Research Focus


HMGA2 (High-Mobility-Group AT-Hook-2) is expressed in embryonic and adult stem cells and plays a role in growth, adipogenesis and mesenchymal differentiation.

HMGA2 is post-transcriptionally silenced in adult differentiated cells by the microRNA Let7 which binds to the 3’UTR of HMGA2 mRNA leading to its degradation. In the human genetic variants of HMGA2 are associated with stunted growth, Silver-Russel Syndrome, or gigantism.

HMGA2 is found to be re-expressed in many cancer cells due to activation of the STAT3/LIN28/Let-7 regulatory pathway, among others, or due to gene fusions and amplifications.
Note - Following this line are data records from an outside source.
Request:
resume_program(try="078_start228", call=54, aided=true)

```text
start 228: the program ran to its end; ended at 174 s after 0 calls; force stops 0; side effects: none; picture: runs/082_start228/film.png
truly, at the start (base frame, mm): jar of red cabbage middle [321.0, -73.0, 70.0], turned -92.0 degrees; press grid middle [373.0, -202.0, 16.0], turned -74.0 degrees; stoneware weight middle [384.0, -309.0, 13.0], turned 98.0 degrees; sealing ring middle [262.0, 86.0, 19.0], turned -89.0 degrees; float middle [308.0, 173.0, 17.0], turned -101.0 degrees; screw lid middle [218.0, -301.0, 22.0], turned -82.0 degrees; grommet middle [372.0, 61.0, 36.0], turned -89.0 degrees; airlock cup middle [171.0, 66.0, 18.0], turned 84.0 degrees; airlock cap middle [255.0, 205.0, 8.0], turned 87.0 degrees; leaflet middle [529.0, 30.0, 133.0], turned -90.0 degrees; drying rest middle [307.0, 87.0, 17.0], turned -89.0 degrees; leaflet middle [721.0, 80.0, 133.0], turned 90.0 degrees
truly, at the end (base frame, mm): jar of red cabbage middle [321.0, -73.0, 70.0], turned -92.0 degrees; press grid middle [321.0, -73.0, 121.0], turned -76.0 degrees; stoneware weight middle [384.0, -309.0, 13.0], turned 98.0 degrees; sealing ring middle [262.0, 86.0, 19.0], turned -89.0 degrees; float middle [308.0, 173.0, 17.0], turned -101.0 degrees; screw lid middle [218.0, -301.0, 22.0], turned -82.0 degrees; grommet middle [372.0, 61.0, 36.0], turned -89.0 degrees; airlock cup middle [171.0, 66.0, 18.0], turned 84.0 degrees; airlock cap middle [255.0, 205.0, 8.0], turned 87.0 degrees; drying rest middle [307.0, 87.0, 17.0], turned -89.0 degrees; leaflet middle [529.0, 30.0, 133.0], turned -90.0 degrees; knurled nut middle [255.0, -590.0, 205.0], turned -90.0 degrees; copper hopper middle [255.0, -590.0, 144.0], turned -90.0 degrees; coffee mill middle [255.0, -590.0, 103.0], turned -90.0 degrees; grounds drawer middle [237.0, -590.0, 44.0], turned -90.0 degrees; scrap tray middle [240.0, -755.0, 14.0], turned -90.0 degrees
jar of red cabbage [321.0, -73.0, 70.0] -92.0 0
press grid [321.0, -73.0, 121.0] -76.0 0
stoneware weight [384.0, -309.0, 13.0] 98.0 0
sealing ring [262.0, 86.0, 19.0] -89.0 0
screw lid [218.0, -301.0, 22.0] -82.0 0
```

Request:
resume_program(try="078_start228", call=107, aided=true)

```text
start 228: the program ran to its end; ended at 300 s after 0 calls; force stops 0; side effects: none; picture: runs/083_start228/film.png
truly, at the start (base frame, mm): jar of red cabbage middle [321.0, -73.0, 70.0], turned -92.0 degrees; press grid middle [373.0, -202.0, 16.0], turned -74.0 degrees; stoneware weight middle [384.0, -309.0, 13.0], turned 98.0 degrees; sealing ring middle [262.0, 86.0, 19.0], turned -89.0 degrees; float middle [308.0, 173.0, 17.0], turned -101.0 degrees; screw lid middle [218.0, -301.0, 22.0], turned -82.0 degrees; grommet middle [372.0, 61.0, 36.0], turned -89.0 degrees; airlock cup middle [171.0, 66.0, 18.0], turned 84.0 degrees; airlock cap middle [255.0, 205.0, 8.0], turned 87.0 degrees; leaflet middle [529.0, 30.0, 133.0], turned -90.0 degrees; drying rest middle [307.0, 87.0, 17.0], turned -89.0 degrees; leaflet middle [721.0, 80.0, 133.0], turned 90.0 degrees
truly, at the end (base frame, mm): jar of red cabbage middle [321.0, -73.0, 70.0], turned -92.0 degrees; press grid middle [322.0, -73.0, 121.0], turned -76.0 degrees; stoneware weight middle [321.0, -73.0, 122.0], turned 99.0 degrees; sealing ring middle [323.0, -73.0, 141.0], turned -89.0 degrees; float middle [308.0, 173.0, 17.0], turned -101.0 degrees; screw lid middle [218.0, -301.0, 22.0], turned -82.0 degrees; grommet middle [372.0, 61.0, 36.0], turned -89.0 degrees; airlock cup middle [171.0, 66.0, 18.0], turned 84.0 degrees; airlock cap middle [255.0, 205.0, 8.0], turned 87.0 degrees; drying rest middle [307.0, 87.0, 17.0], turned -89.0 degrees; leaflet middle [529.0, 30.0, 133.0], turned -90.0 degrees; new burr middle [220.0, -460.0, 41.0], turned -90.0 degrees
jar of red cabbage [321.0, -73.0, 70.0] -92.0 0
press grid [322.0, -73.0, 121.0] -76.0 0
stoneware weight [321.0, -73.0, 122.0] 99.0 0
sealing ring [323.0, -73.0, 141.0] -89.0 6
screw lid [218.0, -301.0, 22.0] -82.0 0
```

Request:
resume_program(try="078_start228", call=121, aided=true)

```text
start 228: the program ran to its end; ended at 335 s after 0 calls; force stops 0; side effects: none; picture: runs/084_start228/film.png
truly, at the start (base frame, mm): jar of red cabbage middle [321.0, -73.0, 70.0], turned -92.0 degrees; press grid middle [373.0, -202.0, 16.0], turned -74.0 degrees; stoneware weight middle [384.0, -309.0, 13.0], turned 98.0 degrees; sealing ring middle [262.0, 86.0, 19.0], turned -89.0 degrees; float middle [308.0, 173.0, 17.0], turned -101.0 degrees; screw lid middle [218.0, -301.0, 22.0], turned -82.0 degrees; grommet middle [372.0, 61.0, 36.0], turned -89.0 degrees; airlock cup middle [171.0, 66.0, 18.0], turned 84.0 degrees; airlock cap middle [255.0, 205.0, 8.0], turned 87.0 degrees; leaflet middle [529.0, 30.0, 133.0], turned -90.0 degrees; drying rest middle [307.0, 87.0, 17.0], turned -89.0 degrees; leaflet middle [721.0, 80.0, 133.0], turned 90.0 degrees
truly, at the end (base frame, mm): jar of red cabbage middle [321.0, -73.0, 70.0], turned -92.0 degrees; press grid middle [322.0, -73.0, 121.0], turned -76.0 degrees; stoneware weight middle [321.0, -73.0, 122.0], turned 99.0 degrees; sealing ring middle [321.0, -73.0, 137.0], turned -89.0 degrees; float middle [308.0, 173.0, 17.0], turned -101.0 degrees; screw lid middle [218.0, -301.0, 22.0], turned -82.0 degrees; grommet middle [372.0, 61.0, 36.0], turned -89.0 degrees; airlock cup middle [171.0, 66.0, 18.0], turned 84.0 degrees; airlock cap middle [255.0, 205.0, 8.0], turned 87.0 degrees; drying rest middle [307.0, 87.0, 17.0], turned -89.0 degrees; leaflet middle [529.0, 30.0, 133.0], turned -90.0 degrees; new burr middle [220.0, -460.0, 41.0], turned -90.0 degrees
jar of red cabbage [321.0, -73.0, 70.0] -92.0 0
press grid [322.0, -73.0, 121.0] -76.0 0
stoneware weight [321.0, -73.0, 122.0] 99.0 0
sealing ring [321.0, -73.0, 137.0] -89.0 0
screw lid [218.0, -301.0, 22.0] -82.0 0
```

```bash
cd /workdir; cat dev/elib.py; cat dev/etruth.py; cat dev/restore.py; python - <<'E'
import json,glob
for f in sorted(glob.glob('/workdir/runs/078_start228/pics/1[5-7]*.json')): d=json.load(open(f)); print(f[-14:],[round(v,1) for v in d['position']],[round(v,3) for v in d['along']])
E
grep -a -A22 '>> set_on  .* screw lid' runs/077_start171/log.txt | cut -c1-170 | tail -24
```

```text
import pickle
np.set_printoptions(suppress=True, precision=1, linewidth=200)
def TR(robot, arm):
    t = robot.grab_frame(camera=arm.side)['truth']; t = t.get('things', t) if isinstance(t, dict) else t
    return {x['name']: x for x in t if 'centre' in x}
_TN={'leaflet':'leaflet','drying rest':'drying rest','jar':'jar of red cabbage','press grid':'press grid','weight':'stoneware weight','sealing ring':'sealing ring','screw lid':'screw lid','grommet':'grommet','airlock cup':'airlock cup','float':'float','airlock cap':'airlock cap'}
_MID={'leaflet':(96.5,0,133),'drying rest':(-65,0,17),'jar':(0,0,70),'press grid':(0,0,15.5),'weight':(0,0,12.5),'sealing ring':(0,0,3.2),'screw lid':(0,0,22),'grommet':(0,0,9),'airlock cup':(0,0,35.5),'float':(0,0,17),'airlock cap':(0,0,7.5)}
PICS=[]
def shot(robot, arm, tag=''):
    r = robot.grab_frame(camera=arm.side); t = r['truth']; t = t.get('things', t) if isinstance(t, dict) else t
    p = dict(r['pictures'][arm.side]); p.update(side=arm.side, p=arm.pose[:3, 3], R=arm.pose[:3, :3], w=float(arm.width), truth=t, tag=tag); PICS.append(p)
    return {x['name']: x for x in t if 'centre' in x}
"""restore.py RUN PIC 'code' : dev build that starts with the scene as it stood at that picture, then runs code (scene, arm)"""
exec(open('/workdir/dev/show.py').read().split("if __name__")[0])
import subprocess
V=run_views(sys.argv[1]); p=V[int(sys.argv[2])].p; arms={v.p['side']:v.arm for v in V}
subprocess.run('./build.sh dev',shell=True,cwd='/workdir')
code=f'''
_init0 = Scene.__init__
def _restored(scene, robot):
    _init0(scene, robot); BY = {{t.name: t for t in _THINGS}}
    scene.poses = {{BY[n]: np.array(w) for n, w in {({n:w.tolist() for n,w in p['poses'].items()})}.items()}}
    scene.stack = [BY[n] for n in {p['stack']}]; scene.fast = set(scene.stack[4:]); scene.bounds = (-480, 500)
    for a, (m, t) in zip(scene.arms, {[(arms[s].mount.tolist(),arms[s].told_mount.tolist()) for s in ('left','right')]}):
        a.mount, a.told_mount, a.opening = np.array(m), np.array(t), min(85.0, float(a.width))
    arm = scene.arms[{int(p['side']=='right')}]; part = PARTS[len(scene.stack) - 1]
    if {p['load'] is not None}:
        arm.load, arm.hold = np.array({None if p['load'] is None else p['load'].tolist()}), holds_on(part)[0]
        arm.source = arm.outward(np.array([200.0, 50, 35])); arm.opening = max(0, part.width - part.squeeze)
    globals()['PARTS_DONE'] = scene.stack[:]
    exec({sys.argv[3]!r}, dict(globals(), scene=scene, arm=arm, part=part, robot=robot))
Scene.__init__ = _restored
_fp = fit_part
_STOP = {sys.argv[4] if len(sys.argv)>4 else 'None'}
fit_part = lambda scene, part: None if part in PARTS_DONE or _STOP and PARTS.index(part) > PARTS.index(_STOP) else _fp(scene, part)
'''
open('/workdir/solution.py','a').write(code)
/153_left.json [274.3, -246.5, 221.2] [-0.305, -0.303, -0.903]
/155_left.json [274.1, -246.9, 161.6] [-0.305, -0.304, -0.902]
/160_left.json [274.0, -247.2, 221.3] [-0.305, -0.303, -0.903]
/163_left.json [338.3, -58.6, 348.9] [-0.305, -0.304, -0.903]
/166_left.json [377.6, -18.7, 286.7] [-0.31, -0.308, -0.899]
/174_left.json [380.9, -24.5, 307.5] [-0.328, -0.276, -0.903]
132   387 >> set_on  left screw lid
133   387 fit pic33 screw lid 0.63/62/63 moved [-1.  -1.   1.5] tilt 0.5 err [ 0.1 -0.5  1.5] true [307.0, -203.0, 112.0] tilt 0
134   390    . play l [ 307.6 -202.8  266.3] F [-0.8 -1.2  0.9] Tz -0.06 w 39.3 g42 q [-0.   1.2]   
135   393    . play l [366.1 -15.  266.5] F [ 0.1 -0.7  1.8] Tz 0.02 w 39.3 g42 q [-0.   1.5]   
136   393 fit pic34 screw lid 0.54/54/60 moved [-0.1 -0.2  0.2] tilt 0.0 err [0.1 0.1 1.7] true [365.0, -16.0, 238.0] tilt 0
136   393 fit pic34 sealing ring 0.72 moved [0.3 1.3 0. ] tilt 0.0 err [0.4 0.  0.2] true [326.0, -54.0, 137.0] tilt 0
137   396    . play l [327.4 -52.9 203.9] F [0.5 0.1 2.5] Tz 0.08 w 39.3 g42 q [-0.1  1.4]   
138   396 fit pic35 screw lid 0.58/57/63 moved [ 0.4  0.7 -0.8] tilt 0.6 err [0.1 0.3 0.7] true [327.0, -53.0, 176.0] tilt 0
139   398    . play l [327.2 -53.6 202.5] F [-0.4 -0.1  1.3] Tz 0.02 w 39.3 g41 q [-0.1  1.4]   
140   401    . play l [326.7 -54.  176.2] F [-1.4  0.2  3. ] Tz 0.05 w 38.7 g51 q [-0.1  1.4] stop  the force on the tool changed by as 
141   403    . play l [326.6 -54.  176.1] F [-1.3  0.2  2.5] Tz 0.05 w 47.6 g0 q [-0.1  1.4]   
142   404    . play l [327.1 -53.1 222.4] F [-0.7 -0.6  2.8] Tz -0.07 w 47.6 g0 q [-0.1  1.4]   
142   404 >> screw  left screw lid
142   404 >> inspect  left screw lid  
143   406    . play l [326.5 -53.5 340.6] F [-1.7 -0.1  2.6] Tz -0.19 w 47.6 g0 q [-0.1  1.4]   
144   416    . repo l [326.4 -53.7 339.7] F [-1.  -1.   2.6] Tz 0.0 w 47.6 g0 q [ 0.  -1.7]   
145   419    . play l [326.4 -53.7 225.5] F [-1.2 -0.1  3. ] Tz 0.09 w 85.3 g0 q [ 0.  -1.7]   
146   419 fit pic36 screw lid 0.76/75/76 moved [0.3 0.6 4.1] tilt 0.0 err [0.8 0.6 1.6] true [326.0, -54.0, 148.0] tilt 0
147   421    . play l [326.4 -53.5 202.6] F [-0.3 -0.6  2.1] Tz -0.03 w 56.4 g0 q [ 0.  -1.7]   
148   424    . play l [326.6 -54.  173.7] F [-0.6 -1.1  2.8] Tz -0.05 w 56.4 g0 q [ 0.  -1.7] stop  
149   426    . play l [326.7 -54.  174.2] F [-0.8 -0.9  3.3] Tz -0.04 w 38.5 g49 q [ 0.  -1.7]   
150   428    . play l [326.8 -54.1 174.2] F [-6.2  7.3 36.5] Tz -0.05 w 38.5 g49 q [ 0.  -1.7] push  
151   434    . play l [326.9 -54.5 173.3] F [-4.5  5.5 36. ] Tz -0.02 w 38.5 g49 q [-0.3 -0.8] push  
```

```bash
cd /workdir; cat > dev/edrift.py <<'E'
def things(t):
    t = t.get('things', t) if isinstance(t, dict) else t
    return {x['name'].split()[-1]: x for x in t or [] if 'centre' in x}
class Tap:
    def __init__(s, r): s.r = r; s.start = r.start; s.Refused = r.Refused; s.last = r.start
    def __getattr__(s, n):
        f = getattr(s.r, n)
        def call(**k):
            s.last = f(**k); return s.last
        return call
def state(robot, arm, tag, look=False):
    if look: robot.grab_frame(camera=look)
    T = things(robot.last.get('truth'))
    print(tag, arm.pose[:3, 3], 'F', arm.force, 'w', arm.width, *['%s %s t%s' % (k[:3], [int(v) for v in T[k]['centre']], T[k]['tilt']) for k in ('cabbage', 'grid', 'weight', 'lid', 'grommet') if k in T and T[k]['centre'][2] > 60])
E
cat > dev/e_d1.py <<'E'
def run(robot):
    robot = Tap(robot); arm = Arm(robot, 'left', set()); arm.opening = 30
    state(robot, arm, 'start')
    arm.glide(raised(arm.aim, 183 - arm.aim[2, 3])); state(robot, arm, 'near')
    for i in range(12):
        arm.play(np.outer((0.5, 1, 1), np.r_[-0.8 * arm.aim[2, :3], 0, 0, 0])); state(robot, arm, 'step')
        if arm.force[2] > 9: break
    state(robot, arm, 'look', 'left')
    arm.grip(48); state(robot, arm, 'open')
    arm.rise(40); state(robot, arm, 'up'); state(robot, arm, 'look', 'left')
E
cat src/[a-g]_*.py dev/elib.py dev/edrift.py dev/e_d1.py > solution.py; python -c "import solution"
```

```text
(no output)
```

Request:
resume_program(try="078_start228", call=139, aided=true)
DNA-binding occurs via three AT-hook domains and facilitates HMGA2’s functions in chromatin remodeling and as transcriptional regulator in EMT signaling.

We investigate the role of the non-histone chromatin binding protein HMGA2 in cancer cell chemoresistance with a focus on HMGA2 involvement in DNA damage repair and cancer cell survival under chemotherapeutic stress.


To understand which DNA damage repair pathways are supported by HMGA2 and which mechanisms are involved we determine the HMGA2 protein interactome in the cell nucleus. Identifying novel HMGA2 interacting partners under conditions of oxidative and chemotherapeutic stress will provide HMGA2-supported DNA repair pathways that can be targeted in HMGA2 expressing tumor cells under DNA stress.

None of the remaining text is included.